The solution also offers a user interface for network and IT staff with clear and accurate visibility of suspicious web crawler activity along with corresponding IP addresses and other forensic data so that they can take proper action to mitigate these actions.

The following are two examples that illustrate suspicious web crawler activity and detection using behavioral modeling and analysis:

In the above example, you can note the following:

  • On the left graph, the red dots represent the abnormality of HTTP requests with 3XX return code. You will notice that some IP addresses have 65% of 3XX return codes; other IP addresses have 100% of 3XX return codes.
  • On the right graph, the red dots indicate the abnormality of those having URL width (i.e. directories visited) requests within a learning cycle. Some IP addresses have a significantly higher number of URL directories visited over others in one learning cycle.

Hillstone’s behavioral model feature analyses these abnormal IP addresses (those depicted by the red dots) and correlates those IP addresses that fit these two behavioral abnormality rules. It is easy to identify potentially suspicious IPs that might be conducting malicious web crawling. In this case, the IP address 219.149.214.103 is a suspicious candidate.

Since using behavioral modeling has helped narrow down the IP addresses that have significant abnormal behaviors, it makes it very easy for network administrators to take proper and effective action.

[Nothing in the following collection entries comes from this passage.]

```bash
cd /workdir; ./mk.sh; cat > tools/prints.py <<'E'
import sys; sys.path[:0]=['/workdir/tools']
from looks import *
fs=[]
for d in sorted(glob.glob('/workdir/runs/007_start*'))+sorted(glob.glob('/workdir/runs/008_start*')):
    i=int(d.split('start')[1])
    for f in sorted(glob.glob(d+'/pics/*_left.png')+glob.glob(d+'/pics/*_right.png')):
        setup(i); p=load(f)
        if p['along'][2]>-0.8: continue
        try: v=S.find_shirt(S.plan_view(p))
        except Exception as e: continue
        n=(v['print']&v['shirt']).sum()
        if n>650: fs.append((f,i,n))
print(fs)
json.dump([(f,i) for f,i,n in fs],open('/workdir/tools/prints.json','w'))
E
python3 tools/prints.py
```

Another example is shown below:

In this example, we note the following:

  • On the right graph, the red dots indicate the abnormality of those having URL width (i.e. directories visited) requests within a learning cycle. Some IP addresses have significantly higher number of URL directory visits than others in one learning cycle.
  • On the left graph, the red dots indicate those IP addresses that have abnormal (higher) number of HTML files request compared with other IP addresses that are monitored.

The Hilstone behavioral model features will then perform and analysis of the abnormal IP addresses (those depicted by the red dots), and correlate those IP addresses that fit these two behavioral abnormality rules. It is easy to identify the potentially suspicious IPs that might be conducting malicious web crawling. In this case, the IP address 202.112.90.159 is such a suspicious candidate.

Conclusions

Using manual and static analysis on logging data (based on most visited IP addresses) can be labor-intensive and incur higher cost and more overhead; but more importantly, can be often ineffective if it mistakenly misses slow crawlers with lower IP address numbers in the logging data. Hillstone’s hybrid solution uses a proprietary self-learning behavioral modeling mechanism that is more effective in detecting these slow crawlers. It also provides statistical analysis to automatically detect sophisticated and suspicious web crawlers as well as rich and actionable forensic evidence to the administrator.